Relatório expõe fracasso policial com dispersão da Cracolândia e propõe soluções integradas

    Documento do Grupo de Trabalho Interinstitucional sobre a região, que será lançado hoje (27/6) na Câmara Municipal de São Paulo, aponta que presença policial na região é ineficaz sem articulação com políticas sociais e de saúde

    Ação de GCMs da IOPE no fluxo da “Cracolândia” em junho de 2022 | Foto: Daniel Arroyo/Ponte Jornalismo

    A dispersão de viventes da Cracolândia se mostrou uma tática fracassada das forças de segurança — que ainda são a principal presença do poder público na região e atuam desarticuladas de políticas de saúde e de assistência. A conclusão pertence ao “Relatório do Grupo de Trabalho Interinstitucional sobre a região conhecida como Cracolândia”, que será lançado na Câmara Municipal em uma cerimônia às 18h30 desta sexta-feira (27/6). O documento foi adiantado à Ponte.
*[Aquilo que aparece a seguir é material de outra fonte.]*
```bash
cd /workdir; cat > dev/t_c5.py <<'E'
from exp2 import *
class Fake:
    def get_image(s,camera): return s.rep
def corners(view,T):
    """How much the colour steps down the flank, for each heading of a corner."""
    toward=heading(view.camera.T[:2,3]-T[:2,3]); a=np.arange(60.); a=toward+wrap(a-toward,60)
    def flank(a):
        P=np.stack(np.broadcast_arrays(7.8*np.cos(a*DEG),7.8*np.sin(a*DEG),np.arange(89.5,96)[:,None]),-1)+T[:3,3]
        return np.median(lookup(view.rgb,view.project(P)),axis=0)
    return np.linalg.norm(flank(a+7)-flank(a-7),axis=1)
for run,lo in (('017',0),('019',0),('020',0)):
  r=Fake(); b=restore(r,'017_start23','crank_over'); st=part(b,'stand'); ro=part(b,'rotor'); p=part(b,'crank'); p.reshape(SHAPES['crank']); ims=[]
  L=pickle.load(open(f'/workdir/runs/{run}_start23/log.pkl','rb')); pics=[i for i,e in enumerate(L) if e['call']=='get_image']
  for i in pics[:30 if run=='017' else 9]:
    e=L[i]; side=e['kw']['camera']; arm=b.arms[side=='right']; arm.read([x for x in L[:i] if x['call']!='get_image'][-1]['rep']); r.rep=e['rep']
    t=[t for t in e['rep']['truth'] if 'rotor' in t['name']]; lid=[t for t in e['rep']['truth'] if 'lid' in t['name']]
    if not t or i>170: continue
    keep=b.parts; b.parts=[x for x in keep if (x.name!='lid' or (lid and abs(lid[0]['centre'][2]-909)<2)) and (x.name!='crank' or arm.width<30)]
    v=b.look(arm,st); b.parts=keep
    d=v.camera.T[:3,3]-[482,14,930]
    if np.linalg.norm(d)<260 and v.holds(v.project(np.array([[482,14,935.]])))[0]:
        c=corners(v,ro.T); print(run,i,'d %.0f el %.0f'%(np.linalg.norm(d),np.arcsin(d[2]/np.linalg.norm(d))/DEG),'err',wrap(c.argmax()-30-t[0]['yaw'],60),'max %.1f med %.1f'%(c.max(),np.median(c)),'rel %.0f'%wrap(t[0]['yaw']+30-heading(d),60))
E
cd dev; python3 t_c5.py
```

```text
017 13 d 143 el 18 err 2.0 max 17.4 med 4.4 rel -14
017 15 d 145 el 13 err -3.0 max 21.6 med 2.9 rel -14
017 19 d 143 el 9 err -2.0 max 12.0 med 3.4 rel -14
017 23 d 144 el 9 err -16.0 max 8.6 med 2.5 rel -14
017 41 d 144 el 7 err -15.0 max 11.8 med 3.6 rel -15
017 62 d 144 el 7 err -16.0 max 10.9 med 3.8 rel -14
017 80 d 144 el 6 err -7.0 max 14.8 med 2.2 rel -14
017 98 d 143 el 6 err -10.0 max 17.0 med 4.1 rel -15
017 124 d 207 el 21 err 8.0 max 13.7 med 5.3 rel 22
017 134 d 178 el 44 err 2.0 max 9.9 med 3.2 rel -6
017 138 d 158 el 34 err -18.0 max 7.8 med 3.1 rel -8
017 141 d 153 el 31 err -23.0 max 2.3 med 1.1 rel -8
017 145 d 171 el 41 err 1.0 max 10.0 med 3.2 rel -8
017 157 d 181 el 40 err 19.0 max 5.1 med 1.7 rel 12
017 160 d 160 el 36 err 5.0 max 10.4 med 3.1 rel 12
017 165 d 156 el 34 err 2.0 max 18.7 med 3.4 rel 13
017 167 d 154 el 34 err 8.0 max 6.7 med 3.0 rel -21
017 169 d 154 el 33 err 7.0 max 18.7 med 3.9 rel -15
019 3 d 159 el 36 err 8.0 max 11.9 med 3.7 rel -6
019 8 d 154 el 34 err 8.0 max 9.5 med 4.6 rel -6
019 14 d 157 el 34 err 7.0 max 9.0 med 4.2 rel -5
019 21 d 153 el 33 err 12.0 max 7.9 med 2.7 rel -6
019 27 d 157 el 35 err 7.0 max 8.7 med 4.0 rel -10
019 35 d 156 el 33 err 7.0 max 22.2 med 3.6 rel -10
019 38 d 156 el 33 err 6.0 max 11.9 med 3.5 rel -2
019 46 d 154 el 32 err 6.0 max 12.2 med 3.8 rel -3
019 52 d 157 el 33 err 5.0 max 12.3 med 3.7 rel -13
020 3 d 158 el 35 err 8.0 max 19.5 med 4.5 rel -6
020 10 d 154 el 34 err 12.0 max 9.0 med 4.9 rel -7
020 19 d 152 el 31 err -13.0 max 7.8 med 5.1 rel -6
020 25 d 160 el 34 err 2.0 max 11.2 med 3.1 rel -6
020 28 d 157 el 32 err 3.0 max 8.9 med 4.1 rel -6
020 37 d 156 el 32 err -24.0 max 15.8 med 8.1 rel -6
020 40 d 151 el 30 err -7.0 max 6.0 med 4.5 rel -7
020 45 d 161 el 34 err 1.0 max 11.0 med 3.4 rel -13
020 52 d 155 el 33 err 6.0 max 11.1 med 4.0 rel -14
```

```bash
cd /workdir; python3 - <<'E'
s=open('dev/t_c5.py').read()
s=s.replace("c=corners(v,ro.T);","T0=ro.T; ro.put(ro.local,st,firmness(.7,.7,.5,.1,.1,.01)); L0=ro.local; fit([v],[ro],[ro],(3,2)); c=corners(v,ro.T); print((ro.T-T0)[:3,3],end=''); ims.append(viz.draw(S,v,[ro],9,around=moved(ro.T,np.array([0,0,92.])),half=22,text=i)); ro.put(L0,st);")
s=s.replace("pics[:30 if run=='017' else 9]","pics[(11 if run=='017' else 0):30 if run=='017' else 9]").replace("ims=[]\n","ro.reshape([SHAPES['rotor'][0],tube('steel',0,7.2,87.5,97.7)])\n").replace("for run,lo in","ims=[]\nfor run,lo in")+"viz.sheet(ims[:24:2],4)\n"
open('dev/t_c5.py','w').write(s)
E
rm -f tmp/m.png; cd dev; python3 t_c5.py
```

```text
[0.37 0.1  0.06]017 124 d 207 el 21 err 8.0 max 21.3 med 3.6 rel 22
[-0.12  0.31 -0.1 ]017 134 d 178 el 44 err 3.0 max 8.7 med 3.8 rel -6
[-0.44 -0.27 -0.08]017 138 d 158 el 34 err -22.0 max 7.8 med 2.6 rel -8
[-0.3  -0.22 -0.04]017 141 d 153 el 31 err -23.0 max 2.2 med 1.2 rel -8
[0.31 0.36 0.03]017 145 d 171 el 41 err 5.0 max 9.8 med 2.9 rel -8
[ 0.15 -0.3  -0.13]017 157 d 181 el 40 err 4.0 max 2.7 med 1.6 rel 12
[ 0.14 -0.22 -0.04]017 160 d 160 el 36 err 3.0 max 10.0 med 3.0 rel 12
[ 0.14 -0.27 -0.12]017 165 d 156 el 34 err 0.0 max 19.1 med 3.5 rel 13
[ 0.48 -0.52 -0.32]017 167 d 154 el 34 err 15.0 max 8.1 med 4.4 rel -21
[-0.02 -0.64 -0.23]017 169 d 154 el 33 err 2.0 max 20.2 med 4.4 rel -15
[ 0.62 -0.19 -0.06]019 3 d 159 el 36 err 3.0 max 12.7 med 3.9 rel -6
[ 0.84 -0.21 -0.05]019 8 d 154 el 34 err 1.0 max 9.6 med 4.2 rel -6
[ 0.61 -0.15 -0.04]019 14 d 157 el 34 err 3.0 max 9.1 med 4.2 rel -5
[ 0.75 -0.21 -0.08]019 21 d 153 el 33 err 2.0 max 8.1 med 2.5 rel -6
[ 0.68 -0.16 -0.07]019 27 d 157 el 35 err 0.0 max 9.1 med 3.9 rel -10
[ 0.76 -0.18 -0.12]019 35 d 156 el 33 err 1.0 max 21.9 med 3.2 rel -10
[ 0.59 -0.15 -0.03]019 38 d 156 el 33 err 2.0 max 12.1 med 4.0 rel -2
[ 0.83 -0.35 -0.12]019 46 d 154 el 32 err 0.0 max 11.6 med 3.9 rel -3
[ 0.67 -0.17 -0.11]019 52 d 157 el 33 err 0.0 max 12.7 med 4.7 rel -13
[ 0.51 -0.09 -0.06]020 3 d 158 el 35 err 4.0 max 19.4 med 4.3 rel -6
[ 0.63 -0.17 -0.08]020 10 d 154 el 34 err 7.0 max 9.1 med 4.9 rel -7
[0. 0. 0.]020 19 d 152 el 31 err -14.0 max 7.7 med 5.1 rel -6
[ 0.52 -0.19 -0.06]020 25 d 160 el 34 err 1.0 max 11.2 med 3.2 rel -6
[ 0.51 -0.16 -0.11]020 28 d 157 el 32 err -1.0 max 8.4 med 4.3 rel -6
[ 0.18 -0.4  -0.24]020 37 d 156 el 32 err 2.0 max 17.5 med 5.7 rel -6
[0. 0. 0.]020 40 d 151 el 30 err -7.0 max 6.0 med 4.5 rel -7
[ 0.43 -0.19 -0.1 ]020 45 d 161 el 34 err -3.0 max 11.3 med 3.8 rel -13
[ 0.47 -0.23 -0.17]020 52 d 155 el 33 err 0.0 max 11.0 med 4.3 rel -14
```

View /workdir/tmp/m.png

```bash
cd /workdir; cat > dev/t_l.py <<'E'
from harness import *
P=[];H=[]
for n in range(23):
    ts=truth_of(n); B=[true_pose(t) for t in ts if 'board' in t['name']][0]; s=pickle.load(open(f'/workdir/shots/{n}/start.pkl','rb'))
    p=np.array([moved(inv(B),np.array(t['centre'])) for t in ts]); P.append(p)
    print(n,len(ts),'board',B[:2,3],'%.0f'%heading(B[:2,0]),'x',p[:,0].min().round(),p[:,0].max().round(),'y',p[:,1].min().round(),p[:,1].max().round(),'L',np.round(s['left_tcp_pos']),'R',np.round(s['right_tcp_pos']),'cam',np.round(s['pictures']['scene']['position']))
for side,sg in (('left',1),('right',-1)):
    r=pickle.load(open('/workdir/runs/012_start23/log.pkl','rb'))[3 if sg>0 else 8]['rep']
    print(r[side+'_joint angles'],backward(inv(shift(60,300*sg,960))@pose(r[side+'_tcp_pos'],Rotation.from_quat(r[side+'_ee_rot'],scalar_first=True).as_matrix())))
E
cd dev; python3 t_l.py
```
    A estratégia de deslocamentos forçados, descreve o relatório, prejudica o atendimento social das pessoas e cria novas cenas de uso aberto, já que elas voltam a se agrupar em outros espaços, por não terem para onde ir. A conduta também perpetua práticas de tortura, piora a segurança para moradores e comerciantes, e atende a um projeto higienista de especuladores imobiliários no Centro de São Paulo.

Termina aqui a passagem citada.